“Fall in the love the problem, not the solution.”
Although not as well-known as other innovation mantras like “Fail Fast” and “See around corners,” this mantra is, in my experience, truer than any of them. It is also harder to follow.
It’s hard to fall in love with a problem.
By the time most of us enter the workforce, we are Do-ers. Our bosses train us to bring solutions, not problems. Our employers reward us for showing initiative, taking action, and resolving issues. We celebrate when we find the answer, crack the case, and drive the change.
We have stopped being Questioners, Wonderers, and Explorers. We stopped asking “Why?” and “What if?” and “Why not.” We stopped wondering why or where or when or how things might be or once were or could be. We stopped exploring the unknown, the uncertain, and the unexplained.
Falling in love with a problem requires us to ask why it exists and why it hasn’t been solved yet. It requires us to wonder about why things that look like solutions aren’t. It requires us to explore and look for root causes and to welcome surprises.
Falling in love with a solution is what we are trained to do.
But falling in love with a solution, not the problem it solves, locks us into a course of action that is often all or nothing.
Falling in love with the problem is what we need to do.
Falling in love with a problem gives us a place of certainty to return to. The problem is evidence of market opportunity, we simply need to find the solution that unlocks it.
Consider these 3 examples:
An R&D team develops a breakthrough new technology but producing it at scale would make it cost 10x the current solution.

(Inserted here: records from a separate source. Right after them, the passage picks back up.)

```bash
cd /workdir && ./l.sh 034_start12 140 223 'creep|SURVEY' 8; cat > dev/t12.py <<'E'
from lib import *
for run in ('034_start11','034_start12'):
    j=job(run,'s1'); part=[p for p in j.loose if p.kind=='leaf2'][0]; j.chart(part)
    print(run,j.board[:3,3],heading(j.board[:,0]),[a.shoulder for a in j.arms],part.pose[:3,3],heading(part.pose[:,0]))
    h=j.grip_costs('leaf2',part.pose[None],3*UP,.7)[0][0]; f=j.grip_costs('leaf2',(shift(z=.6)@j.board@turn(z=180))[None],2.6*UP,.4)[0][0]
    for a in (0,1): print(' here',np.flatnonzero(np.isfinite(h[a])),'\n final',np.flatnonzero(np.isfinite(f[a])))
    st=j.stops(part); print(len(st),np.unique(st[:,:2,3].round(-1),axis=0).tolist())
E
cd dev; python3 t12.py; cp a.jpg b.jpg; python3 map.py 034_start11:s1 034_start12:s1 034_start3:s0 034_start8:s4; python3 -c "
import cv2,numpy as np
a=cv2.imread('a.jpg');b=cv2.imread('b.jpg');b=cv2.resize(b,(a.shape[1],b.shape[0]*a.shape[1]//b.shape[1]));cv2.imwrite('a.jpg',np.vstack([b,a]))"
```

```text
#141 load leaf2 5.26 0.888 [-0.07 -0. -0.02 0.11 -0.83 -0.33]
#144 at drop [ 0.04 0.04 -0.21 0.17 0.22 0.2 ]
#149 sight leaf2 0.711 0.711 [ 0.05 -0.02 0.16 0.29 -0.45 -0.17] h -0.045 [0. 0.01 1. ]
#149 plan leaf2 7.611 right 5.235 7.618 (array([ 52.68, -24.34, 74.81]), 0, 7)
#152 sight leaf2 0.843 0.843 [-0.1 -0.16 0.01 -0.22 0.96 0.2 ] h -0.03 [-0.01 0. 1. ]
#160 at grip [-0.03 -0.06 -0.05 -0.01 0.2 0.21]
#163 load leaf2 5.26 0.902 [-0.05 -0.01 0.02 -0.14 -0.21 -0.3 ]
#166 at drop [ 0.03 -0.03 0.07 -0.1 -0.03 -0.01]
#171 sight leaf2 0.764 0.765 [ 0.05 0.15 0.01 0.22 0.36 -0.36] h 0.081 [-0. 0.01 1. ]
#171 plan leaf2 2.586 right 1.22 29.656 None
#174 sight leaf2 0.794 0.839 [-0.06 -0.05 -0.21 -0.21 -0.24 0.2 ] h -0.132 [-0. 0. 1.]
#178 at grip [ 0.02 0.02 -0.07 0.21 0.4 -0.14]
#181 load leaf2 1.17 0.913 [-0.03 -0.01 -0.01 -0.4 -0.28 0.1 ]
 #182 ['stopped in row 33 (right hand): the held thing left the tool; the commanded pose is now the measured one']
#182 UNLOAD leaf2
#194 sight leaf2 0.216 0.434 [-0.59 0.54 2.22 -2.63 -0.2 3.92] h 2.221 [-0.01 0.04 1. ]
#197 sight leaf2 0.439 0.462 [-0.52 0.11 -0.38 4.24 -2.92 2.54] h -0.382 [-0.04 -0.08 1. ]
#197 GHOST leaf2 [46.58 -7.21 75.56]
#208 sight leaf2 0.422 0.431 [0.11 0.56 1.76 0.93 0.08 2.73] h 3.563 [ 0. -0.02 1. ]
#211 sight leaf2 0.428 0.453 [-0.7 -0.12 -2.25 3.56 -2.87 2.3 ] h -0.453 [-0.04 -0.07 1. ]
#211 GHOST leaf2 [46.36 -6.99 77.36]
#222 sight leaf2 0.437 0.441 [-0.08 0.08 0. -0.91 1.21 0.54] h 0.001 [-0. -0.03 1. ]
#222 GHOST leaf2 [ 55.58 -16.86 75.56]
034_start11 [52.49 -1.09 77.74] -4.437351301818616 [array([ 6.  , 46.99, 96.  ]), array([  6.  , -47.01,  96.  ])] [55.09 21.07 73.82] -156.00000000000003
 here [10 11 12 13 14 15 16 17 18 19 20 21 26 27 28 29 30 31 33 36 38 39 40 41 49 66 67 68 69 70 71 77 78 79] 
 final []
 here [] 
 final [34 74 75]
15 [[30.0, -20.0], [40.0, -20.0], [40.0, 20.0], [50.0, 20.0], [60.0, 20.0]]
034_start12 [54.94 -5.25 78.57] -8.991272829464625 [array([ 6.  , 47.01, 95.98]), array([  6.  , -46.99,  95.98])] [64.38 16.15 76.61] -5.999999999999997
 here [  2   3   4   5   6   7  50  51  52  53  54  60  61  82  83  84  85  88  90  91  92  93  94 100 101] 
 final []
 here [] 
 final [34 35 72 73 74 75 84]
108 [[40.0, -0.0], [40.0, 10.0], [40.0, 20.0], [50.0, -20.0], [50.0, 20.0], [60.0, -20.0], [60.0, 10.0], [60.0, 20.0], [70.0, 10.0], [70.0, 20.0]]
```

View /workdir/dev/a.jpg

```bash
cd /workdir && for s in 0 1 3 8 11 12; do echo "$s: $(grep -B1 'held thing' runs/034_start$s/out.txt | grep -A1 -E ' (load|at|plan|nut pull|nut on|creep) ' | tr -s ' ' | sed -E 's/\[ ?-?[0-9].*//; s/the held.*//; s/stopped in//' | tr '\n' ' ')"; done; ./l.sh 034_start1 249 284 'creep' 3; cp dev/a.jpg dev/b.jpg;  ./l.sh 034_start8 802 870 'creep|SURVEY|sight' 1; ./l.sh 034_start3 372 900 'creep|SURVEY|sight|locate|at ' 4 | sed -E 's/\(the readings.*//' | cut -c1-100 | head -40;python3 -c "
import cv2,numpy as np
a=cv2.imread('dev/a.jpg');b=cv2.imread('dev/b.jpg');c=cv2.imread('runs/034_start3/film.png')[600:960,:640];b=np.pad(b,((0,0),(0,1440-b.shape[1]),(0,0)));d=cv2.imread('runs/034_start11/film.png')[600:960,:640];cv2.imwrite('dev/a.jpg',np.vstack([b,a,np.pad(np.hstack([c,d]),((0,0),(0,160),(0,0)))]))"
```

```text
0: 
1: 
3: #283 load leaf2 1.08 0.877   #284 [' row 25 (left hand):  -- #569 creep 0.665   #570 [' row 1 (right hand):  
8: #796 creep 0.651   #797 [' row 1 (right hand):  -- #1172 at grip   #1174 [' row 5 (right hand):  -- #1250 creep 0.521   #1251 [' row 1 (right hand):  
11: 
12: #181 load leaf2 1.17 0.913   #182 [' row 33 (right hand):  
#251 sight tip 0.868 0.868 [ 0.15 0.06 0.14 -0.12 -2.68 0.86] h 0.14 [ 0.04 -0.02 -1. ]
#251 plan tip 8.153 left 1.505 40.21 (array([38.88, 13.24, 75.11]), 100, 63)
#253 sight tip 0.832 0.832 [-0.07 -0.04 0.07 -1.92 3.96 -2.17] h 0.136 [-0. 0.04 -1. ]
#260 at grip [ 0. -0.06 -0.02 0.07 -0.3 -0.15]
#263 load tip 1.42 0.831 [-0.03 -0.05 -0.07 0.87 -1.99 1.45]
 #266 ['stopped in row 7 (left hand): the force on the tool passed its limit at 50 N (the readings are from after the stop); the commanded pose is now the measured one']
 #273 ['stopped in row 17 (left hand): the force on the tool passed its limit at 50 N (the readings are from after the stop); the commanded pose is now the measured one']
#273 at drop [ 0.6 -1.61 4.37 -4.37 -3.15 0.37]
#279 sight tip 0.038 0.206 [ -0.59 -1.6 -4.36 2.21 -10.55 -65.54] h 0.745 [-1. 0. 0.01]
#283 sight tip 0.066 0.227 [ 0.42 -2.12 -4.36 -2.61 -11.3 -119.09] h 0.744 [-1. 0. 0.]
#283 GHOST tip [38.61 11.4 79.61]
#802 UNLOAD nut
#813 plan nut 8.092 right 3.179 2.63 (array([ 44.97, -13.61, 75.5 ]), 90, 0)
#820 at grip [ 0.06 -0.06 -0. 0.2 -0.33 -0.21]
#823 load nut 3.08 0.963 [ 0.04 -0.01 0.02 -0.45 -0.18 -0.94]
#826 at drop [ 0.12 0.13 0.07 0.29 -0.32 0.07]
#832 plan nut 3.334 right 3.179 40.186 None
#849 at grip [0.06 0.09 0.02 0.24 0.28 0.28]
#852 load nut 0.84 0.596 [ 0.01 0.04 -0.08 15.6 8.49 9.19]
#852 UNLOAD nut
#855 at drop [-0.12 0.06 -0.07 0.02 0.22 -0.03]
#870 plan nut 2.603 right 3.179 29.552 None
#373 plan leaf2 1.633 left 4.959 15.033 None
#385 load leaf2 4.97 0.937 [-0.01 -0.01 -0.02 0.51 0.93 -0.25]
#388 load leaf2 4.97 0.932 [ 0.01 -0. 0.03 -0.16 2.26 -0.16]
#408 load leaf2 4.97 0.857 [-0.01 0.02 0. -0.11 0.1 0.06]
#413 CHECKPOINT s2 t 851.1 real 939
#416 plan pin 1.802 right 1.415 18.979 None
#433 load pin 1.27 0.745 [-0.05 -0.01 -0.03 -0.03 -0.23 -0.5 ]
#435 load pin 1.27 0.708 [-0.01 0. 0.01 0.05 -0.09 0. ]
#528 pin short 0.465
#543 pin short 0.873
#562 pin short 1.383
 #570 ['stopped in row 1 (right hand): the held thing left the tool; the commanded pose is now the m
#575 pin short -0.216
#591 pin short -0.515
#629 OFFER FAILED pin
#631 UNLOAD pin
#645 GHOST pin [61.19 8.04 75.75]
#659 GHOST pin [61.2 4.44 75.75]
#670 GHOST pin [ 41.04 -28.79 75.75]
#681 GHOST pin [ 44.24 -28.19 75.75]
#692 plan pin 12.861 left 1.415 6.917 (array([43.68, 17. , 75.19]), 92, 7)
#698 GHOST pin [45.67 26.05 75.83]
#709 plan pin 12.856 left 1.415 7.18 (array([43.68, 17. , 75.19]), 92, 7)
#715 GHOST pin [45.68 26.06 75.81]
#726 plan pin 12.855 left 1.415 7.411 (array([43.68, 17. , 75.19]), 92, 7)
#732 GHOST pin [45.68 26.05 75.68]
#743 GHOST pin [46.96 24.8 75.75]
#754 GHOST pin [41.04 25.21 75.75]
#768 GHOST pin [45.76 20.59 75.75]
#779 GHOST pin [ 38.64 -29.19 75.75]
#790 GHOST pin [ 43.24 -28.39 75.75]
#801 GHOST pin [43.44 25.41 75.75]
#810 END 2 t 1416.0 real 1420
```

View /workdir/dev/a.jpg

- Fall in love with the Solution: Management shuts down the project due to lack of a viable business
- Fall in love with the Problem: The team updates management that the new technology is not economically viable and asks for an additional 3 months and $100,000 to develop a different solution. Management agrees.
A product team develops a new product, complete with new branding, positioning, and Direct to Consumer go to market strategy. Sales expresses concern that existing retail customers will view this as a threat.

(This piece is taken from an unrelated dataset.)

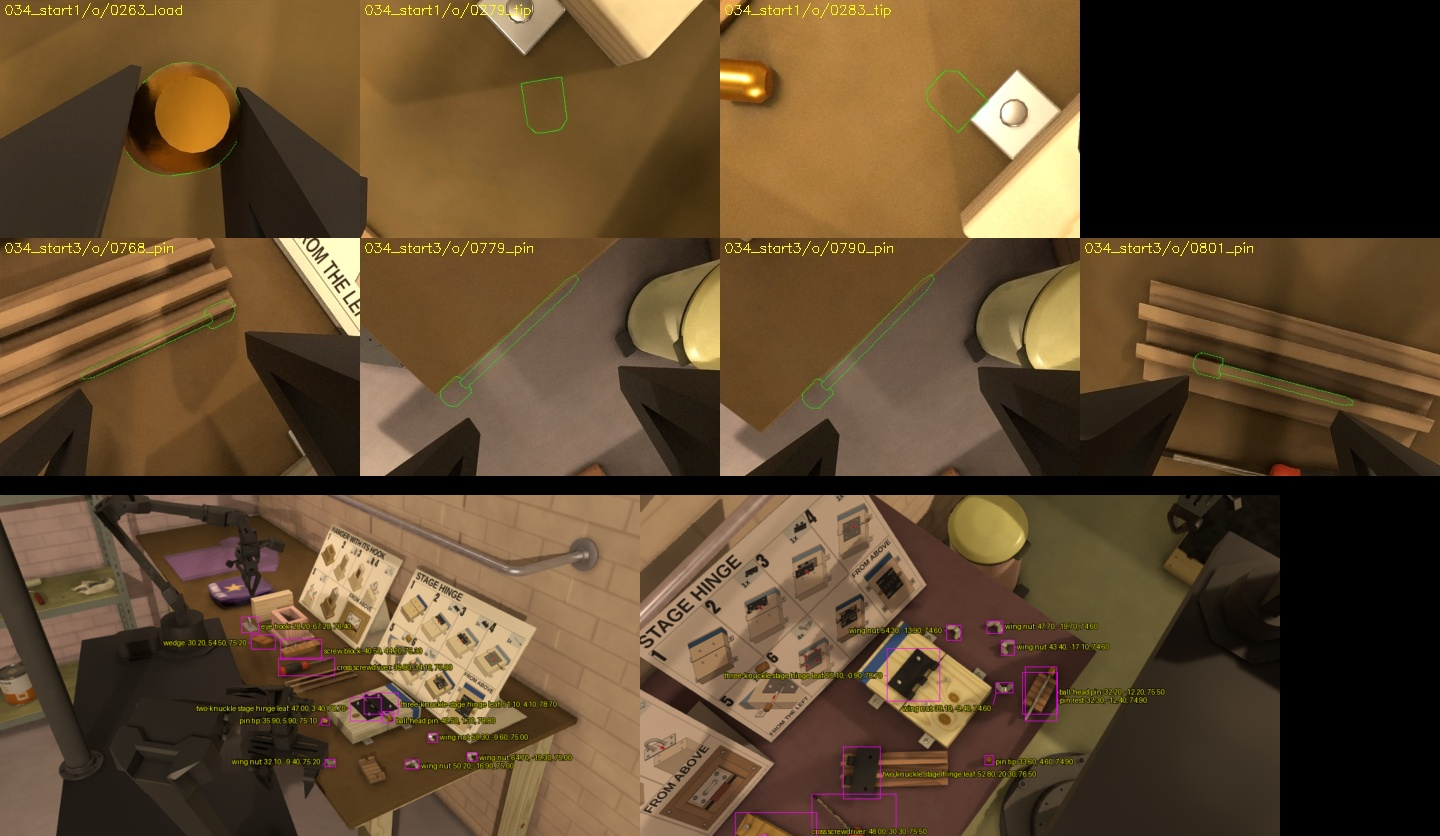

- Fall in love with the Solution: Management cancels the project launch out of fear that retailers will retaliate by discontinuing all of the manufacturer’s products and heavily promoting competitors’ brands.
- Fall in love with the Problem: The team revisits the Go to Market strategy, questioning the importance of Direct to Consumer in solving the problem. The team realizes that, while it is important, it does not need to be the only distribution channel at launch, ultimately recommending that it be used to seed the market before distribution through traditional retailers. Sales positions pre-launch DTC as a net benefit for retailers and management approves the launch.
An innovation team develops a category-creating product that receives overwhelming acceptance in concept tests and receives top scores when evaluated against its nearest competitors. However, when launched into test markets, it fails miserably.
- Fall in love with the Solution – Option 1: Management ends the target markets and cancels the project
- Fall in love with the Solution – Option 2: Management continues to make incremental changes to the product, its positioning and marketing, and its pricing, ultimately spending millions over multiple years with little to no change in product adoption.
- Fall in love with the Problem – Team talks to their target consumers, including the people who gave the product high marks in concept tests, and learns that the problem the product solves isn’t a terribly painful or important problem and, as a result, consumers aren’t willing to spend money or change behavior to adopt a better solution. The team shelves the category-creating product to focus on creating a new solution to the real problem.
Did you see the pattern there?
When you fall in love with the solution and the solution fails, the project stops.
When you fall in love with the problem and the solution fails, you circle back to the problem and try again.
And if anyone would know the importance of being able to circle back, it’s the man credited with coining the “Fall in love with the problem, not the solution” mantra – Uri Levine. The founder of Waze.